Football

soccer_arsenal

I went to football match once. It was fucking shit. Loads of fat cunts were shouting at the retards on the pitch. I left after 10 minutes.

Nominated by: Bobby Chartcunt

Football is a boring, overrated game played by overpaid primadonnas who think they’re something fucking special just because they can kick a ball.

Nothing but surrogate warfare for brain-dead tribalist wankers. Should be fucking banned.

Nominated by: David Fuckham

Sir Alex Ferguson [4]

Sir Alex Ferguson

Fergie is a cunt. I have been a red since boyhood in the 1970s. But I think Ferguson is an old cunt….

He sold Ronaldo for 80 fucking million! And he didn’t even attempt to replace the boy with said 80 million (those Glazer filth sucked it up instead!).

Embarrassed MUFC and pissed off major shareholders (Coolmore Mafia) over some racehorse spunk (which led to…)

Dropping his keks and giving them his (and United’s) arse when the Glazers came to Manchester. Took their dollars, licked their arses, and crippled United with debt. Fergie still won’t hear a bad word against the American carpetbaggers, even now he has retired…

Told two longstanding and loyal matchgoing reds who complained to him about the Glazers to “Fuck off and watch Chelsea if you don’t like it!” (this is true!).

He bought that useless cunt, Bebe… For the price of six Bryan Robsons or seven Eric Cantonas!

Choosing David Moyes as his successor….

He has sold his soul to the devil (Glazer), sold out true supporters, and he is a judas cunt!

Nominated by: Norman Whiteside

Sol Campbell

Sol-Campbell-006

Does this cunt ever shut up?! Built like a brick shithouse, yet he whines like an air raid siren. His latest comments about him being the England Captain for ten years, and not being given the the job because he is black, are total bollocks.

For a start Paul Ince was captain of England when Campbell was playing. So that’s Campbell’s ‘racist’.theory up the spout (Ince was a far better player anyway). Campbell’s claim about him being a dead cert for the England captaincy also show this giant wallflower’s self importance. To be a team captain you need guts, leadership qualities and an ability to inspire those around you (Bobby Moore, Bryan Robson, Franz Beckenbauer, Tony Adams, Dino Zoff etc). Campbell has none of these.

He carps on about how he could have been England skipper (if he was so fucking great, then why wasn’t he?), yet Campbell throws his toys out of the pram when Spurs supporters call him a poofter! That’s real captaincy material, isn’t it? What a big, whinging, mincing cunt.

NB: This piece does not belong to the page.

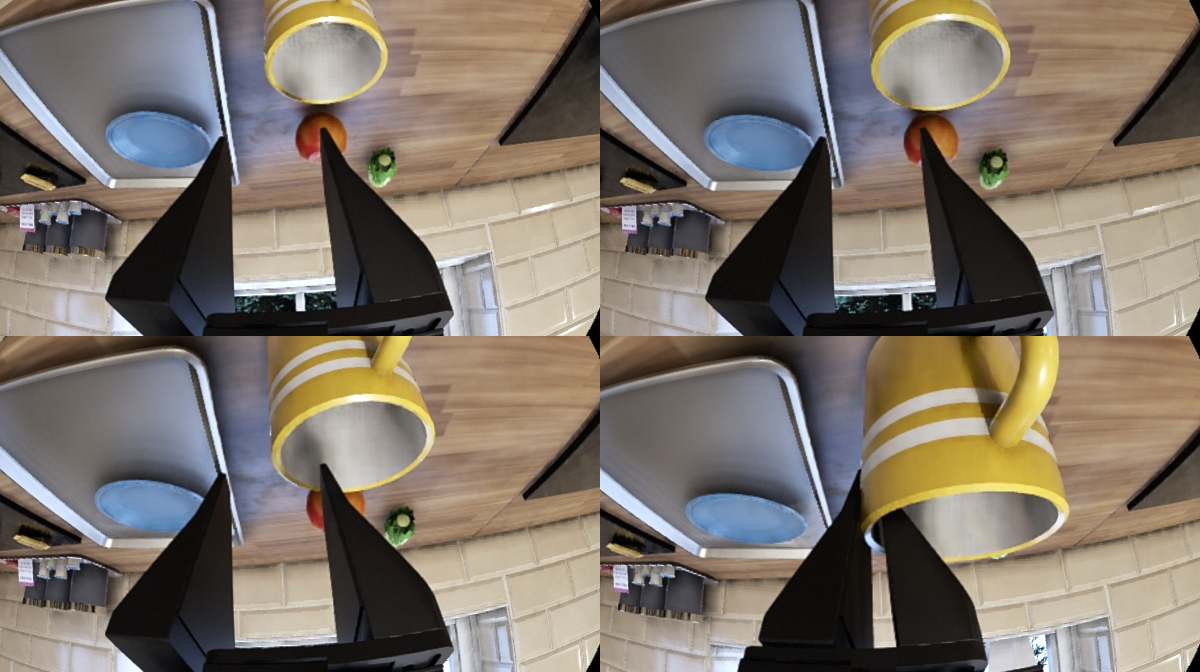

Nominated by: Norman Whiteside

Football ranking

fifa

The FIFA/Coca-Cola World Ranking Table. WTF? Spain is number one and Germany, two – fair enough, but Argentina three and Portugal four?

Wait a minute, England is 15 and USA is 13?

Ha! I take it all back!

FIFA is god! Omnipotent and omniscient!

Nominated by: Cuddling Aquarians

Spurs Fans

Spurs-fans

Tottenham Hotspur Fans are perfect examples of cunts who can give it out a but can’t take it. There they are giving an injured Theo Walcott dogs abuse. When he’s getting stretchered off, he gently reminds them of the 2-0 scoreline and the mindless, classless cunts start lobbing coins at him. Cunts!